Spin Filtering with Chiral Organic Molecules and Graphene: Towards Chiral Spintronics

手性有机分子和石墨烯的自旋过滤：迈向手性自旋电子学

• 批准号: 355246-2013
• 负责人: Pramanik, Sandipan
• 金额: $ 1.53万
• 依托单位: University of Alberta
• 依托单位国家: 加拿大
• 项目类别: Discovery Grants Program - Individual
• 财政年份: 2015
• 资助国家: 加拿大
• 起止时间: 2015-01-01 至 2016-12-31
• 项目状态: 已结题
• 来源: https://www.nserc-crsng.gc.ca/ase-oro/Details-Detailles_eng.asp?id=572551
• 关键词: Spin; Filtering; Chiral; Organic; Molecules

Electrons, the fundamental charge carriers in solid-state devices, possess three intrinsic properties: mass, charge and spin. Spin is a quantum mechanical property, but can be loosely visualized as a tiny "intrinsic" magnetic dipole moment attached to an electron. In conventional electron devices, spin magnetic moments are oriented along random directions in space and spins play no significant role in device operation. In the emerging field of "spintronics" the central theme is to use "spin-polarized" carriers with well-defined spin orientations to realize novel devices. Spintronic devices are already ubiquitous in state-of-the-art hard drives and memories and a concerted effort is underway to realize spin-based information processing. Electrical generation and detection of spin-polarized carriers are therefore of fundamental importance in spintronics. Such operations are often performed by "spin filters", which preferentially transmit carriers with one particular spin polarization. An ideal spin filter, by definition, transmits only one particular spin polarization and blocks all others. Such ideal spin filters are technologically desirable since they can significantly improve the performance of almost all spintronic devices including magnetic tunnel junctions (MTJs) and spin-field effect transistors (spin-FETs). In spintronics, transition metal ferromagnets have traditionally been used as spin filters. However, spin filtering using transition metal ferromagnets is far from ideal. For example, spin polarization of electrons tunneling through an alumina barrier is ~33% (nickel), 42% (cobalt), 45% (iron) etc. Half metals have been proposed as an alternative, but unfortunately spin filtering efficiency deteriorates drastically with increasing temperature. Thus improvement of spin filtering efficiency remains an open problem in spintronics. In this proposal we aim to address this issue by using non-traditional materials such as chiral organic molecules (e. g. Deoxyribonucleic acid or DNA) and graphene, which can offer efficient spin filtering due to their unique and unconventional electronic structures.
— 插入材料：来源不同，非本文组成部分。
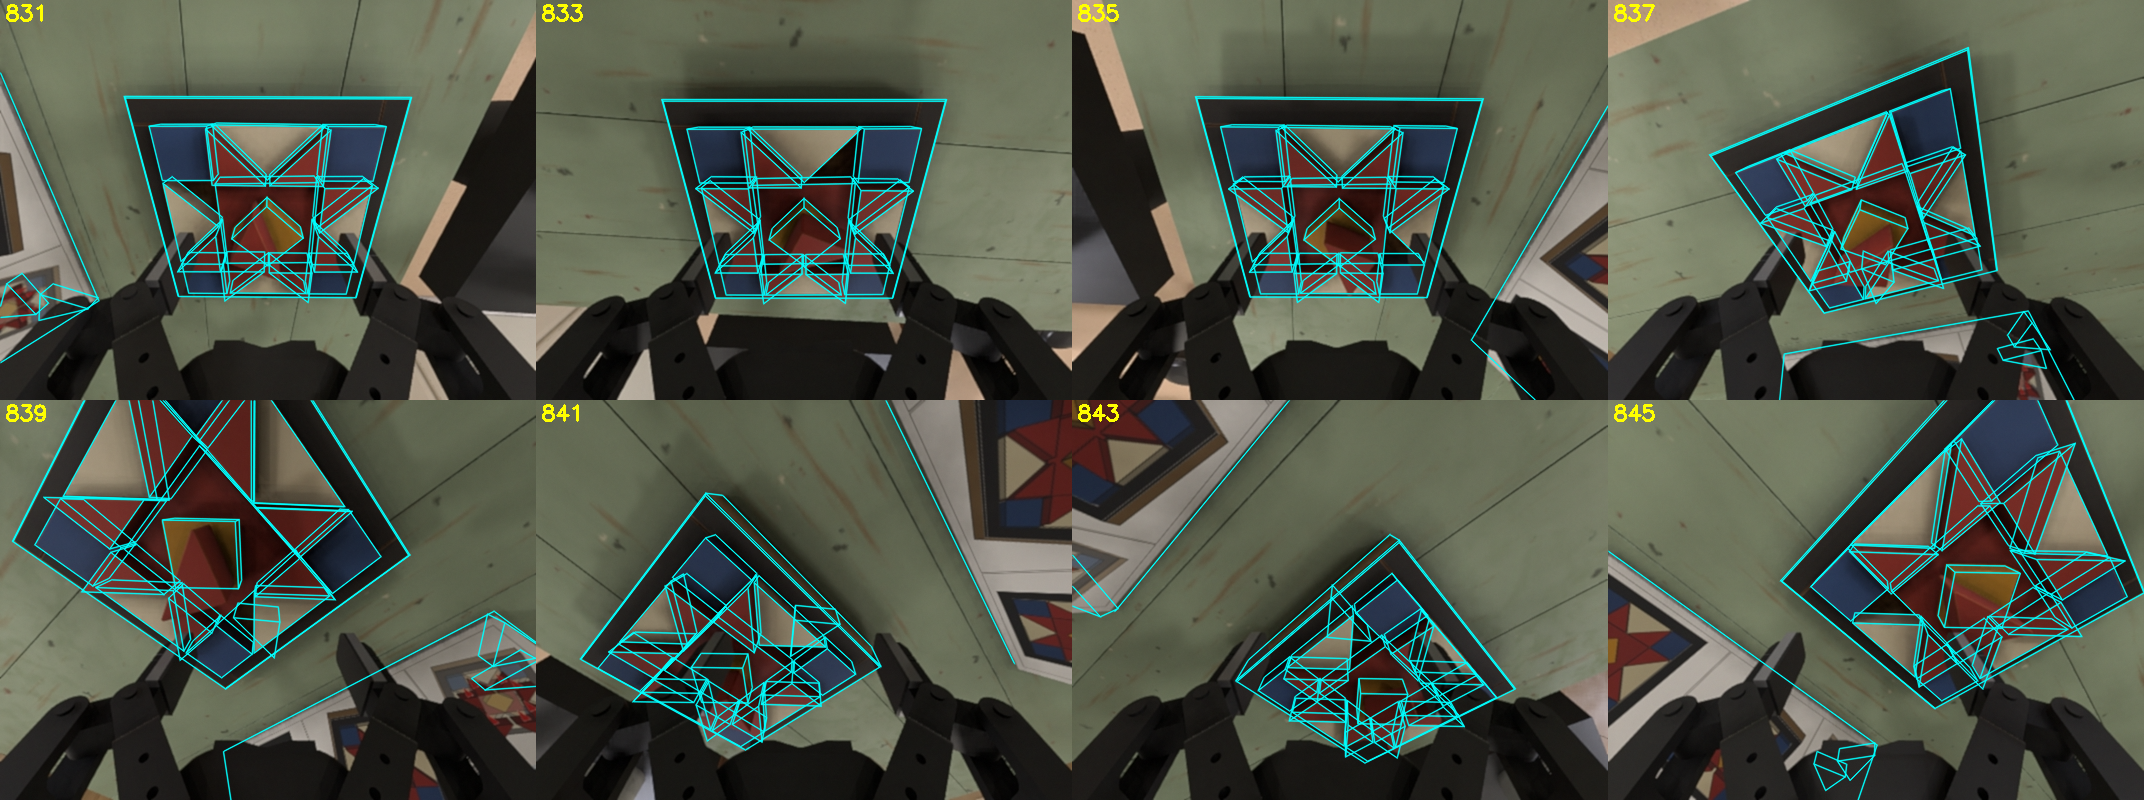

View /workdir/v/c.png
电子是固态器件中最基本的载流子，具有三种固有性质：质量、电荷和自旋。自旋是一种量子力学性质，但可以粗略地看作是附着在电子上的微小的“固有”磁偶极矩。在传统的电子器件中，自旋磁矩沿着空间中的随机方向取向，自旋在器件操作中不起重要作用。在新兴的“自旋电子学”领域中，中心主题是使用具有明确自旋取向的“自旋极化”载流子来实现新颖的器件。自旋电子器件已经普遍存在于最先进的硬盘驱动器和存储器中，并且正在共同努力实现基于自旋的信息处理。 因此，自旋极化载流子的电产生和检测具有根本的重要性 自旋电子学这样的操作通常由“自旋过滤器”执行，其优先传输具有一个特定自旋极化的载流子。根据定义，理想的自旋过滤器仅传输一种特定的自旋极化，并阻止所有其他自旋极化。这种理想的自旋过滤器在技术上是期望的，因为它们可以显著地改善几乎所有自旋电子器件（包括磁性隧道结（MTJ）和自旋场效应晶体管（自旋FET））的性能。 在自旋电子学中，过渡金属铁磁体传统上被用作自旋过滤器。然而，使用过渡金属铁磁体的自旋过滤远非理想。例如，通过氧化铝势垒隧穿的电子的自旋极化为~33%（镍）、42%（钴）、45%（铁）等。半金属已被提出作为替代，但不幸的是，自旋过滤效率随着温度的升高而急剧恶化。 因此，自旋过滤效率的提高仍然是自旋电子学中的一个悬而未决的问题。在这项提案中，我们的目标是通过使用非传统材料来解决这个问题，例如手性有机分子（例如，G.脱氧核糖核酸或DNA）和石墨烯，由于其独特和非常规的电子结构，它们可以提供有效的自旋过滤。